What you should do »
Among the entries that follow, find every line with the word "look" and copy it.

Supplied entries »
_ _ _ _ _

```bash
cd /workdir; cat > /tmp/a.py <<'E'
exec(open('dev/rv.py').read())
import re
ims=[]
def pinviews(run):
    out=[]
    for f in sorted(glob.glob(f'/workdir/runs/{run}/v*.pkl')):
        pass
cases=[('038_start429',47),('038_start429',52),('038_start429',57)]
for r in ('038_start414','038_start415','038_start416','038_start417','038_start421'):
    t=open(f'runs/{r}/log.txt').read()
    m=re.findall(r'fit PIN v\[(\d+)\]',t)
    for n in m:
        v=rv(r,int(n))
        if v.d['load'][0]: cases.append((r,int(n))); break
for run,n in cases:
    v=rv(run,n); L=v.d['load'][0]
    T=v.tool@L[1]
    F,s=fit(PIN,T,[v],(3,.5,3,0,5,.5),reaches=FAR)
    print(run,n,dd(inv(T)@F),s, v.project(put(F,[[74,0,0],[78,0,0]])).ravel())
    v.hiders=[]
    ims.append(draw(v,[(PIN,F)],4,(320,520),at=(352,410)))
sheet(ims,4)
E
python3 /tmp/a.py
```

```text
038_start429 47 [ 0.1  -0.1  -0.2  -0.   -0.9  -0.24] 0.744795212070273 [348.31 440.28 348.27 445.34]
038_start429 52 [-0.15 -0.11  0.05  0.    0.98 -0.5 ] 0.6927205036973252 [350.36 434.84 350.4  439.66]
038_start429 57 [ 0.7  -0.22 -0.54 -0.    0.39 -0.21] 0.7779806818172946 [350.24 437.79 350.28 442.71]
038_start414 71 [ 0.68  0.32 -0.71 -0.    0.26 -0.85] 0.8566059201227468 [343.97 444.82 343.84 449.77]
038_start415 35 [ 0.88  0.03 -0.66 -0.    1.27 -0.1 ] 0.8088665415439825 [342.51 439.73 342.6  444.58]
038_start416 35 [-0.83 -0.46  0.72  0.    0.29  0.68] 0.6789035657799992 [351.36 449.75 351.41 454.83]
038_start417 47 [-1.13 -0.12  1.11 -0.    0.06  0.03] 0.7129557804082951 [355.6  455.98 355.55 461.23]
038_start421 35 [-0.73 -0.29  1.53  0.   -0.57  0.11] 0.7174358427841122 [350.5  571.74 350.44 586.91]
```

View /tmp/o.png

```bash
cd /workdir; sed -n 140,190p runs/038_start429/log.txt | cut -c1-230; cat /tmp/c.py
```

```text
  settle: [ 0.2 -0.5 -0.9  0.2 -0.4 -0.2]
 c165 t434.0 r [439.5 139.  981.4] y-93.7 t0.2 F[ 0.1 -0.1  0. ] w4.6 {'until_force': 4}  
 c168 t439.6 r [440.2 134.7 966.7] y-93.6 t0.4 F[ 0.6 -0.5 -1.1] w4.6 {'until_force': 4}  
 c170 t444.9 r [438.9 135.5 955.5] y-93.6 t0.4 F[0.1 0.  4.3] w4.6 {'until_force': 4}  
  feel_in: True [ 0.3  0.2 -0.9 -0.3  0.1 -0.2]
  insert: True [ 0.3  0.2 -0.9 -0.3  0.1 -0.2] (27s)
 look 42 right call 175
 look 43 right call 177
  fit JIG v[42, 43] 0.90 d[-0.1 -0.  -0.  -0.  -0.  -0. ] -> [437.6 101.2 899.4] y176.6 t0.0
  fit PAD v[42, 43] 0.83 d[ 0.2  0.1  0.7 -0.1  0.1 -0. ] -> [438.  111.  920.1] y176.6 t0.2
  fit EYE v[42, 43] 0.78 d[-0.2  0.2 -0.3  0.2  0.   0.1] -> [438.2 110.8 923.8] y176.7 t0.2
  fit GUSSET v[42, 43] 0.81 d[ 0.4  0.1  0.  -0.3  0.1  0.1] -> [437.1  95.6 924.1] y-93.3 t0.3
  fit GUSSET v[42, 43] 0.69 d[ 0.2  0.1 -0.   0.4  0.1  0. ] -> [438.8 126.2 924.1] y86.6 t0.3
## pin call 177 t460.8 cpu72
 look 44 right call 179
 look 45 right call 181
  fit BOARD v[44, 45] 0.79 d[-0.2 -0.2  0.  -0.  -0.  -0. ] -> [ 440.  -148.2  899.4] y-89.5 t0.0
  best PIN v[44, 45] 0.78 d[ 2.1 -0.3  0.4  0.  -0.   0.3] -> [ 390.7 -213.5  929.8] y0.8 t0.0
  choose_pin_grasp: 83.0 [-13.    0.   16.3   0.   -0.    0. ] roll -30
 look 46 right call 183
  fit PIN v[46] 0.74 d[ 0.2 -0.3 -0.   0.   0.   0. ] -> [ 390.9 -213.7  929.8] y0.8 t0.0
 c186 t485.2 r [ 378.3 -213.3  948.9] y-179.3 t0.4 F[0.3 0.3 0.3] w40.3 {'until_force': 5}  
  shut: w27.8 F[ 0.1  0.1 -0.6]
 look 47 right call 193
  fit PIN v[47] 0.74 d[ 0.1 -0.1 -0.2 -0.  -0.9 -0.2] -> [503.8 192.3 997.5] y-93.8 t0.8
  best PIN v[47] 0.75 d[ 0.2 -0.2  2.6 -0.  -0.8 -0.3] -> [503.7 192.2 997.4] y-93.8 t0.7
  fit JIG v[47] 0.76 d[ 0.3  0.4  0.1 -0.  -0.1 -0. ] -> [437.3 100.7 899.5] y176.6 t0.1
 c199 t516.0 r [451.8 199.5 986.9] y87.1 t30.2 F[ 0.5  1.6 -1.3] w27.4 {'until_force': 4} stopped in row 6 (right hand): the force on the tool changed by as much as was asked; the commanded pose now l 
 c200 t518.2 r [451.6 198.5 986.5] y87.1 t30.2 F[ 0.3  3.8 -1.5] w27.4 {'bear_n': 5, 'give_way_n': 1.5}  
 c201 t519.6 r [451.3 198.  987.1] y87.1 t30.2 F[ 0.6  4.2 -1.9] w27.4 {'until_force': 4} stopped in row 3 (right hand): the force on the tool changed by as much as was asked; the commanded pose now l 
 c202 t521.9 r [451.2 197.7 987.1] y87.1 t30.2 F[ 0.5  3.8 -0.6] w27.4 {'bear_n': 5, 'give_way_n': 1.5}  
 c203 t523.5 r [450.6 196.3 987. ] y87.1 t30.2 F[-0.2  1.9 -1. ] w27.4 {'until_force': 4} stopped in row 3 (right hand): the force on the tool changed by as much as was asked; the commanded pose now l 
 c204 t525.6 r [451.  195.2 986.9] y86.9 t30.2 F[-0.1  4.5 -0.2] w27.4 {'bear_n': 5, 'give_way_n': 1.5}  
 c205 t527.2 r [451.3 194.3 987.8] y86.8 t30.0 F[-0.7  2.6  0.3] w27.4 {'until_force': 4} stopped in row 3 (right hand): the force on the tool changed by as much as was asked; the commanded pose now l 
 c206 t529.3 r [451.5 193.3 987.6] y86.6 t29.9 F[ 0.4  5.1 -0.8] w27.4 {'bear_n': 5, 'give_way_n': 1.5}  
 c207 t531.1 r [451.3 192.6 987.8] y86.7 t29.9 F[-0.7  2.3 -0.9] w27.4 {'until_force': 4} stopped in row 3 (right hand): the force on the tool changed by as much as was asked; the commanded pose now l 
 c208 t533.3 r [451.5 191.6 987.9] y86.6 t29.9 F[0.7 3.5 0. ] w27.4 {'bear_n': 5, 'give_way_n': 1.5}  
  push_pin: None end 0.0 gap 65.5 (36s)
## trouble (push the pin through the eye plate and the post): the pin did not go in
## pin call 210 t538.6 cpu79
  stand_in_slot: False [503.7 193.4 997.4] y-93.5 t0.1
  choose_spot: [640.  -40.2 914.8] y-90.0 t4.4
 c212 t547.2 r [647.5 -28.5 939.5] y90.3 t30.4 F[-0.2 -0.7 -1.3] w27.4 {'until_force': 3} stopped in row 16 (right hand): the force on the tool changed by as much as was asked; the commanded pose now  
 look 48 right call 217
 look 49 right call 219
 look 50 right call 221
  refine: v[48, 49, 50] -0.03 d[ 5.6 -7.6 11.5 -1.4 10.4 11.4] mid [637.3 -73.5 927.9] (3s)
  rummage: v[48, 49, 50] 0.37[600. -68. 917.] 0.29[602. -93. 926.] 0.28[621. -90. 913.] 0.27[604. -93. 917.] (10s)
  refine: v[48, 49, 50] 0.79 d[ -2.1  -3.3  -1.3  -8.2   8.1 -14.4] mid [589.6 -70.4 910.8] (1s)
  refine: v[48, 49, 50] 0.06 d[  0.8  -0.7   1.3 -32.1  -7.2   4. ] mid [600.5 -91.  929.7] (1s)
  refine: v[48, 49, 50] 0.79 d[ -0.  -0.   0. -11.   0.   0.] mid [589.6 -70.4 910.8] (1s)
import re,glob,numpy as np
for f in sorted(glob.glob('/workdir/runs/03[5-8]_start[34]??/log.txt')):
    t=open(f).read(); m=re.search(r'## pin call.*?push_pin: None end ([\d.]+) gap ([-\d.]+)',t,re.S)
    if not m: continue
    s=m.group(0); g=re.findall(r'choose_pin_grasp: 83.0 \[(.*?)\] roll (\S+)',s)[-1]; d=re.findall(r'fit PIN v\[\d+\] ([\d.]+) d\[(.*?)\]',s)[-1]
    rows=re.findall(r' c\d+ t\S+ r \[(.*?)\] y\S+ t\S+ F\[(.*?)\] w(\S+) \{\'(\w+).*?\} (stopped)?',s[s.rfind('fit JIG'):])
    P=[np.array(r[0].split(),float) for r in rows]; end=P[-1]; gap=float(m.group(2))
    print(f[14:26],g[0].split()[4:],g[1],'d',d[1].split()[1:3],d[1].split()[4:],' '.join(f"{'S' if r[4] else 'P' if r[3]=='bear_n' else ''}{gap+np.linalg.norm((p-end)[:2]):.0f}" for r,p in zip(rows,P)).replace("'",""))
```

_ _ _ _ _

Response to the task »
 look 42 right call 175
 look 43 right call 177
 look 44 right call 179
 look 45 right call 181
 look 46 right call 183
 look 47 right call 193
 look 48 right call 217
 look 49 right call 219
 look 50 right call 221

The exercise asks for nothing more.